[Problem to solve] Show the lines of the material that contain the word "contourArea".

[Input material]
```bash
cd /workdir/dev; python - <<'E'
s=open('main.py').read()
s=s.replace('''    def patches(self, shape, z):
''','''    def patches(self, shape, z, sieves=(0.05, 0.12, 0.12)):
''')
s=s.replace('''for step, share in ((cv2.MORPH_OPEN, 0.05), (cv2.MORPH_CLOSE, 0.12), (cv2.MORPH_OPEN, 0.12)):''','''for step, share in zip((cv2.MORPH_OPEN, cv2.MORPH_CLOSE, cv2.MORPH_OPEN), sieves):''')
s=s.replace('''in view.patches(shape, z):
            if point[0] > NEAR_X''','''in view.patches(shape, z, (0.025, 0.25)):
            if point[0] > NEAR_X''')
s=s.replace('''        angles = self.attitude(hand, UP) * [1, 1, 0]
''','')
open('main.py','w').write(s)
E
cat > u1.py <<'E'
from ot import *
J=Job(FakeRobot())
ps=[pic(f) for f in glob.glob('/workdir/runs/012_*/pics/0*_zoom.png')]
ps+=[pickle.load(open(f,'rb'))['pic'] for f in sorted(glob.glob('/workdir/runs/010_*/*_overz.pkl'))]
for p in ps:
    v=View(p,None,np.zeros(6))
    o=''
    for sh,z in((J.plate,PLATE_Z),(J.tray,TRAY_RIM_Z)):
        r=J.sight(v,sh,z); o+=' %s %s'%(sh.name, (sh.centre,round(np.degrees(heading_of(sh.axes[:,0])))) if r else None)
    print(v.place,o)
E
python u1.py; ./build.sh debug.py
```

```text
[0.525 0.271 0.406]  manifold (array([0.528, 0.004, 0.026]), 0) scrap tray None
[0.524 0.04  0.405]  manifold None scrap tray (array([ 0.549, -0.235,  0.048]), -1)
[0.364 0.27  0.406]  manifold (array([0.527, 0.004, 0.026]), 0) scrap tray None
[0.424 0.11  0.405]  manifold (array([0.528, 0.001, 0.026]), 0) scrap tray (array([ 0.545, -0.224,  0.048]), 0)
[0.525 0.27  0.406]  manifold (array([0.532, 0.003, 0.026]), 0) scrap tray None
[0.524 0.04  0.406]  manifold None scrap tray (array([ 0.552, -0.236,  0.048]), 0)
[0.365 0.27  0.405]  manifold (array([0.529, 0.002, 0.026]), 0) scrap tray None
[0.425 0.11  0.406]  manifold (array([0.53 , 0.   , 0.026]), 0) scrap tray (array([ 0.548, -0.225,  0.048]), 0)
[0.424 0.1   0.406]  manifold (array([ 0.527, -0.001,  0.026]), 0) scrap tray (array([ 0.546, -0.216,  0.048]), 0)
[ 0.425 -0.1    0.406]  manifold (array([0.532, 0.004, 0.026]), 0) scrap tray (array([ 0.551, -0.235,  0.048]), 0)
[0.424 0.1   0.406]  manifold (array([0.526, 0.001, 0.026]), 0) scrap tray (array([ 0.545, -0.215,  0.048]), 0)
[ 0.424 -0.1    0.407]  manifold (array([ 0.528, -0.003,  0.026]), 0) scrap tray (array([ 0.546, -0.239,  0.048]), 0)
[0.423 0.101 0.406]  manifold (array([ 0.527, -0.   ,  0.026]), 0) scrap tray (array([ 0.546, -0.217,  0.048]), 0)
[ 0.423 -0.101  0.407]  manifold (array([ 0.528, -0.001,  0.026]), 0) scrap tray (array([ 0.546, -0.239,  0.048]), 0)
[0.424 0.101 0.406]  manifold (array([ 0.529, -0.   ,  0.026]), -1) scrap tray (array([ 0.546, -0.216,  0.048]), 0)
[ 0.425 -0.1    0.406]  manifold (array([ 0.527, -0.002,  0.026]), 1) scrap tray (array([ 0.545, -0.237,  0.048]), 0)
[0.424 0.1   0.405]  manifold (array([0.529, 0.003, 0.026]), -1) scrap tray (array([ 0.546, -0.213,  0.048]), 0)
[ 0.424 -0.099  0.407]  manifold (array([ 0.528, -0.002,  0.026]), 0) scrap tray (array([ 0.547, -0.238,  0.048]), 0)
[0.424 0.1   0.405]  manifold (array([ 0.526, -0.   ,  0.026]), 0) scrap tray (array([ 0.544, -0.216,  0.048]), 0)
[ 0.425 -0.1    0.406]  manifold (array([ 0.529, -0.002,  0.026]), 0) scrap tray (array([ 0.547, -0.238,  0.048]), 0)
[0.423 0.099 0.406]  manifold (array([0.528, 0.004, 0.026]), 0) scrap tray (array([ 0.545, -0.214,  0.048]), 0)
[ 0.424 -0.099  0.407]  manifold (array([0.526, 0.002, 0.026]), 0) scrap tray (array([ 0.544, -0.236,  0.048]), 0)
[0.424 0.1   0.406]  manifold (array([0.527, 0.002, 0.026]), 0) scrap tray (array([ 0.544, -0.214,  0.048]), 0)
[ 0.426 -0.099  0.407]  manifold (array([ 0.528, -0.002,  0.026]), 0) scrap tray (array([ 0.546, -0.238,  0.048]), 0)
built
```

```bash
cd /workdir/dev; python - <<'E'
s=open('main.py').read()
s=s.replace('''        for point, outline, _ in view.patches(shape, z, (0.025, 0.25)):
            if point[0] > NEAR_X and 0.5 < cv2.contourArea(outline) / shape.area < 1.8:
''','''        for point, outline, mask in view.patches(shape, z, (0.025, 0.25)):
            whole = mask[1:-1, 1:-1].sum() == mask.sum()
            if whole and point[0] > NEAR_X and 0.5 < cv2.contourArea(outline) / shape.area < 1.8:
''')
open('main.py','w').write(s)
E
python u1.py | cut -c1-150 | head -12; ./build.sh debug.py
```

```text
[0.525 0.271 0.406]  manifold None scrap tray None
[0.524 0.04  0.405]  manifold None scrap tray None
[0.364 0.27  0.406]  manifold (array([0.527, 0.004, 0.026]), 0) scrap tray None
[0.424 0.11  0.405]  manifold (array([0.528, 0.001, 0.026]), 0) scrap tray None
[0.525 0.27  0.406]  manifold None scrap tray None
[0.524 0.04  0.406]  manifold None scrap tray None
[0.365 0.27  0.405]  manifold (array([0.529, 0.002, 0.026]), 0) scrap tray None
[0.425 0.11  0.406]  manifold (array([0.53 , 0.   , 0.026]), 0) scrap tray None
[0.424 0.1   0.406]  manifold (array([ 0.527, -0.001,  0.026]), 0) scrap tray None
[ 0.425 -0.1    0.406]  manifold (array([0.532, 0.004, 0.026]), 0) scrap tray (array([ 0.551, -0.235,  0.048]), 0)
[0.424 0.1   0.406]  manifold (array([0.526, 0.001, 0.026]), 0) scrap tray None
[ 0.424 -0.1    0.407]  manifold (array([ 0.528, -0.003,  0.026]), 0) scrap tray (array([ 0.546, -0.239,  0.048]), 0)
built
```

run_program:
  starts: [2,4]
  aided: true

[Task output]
            if point[0] > NEAR_X and 0.5 < cv2.contourArea(outline) / shape.area < 1.8:
            if whole and point[0] > NEAR_X and 0.5 < cv2.contourArea(outline) / shape.area < 1.8:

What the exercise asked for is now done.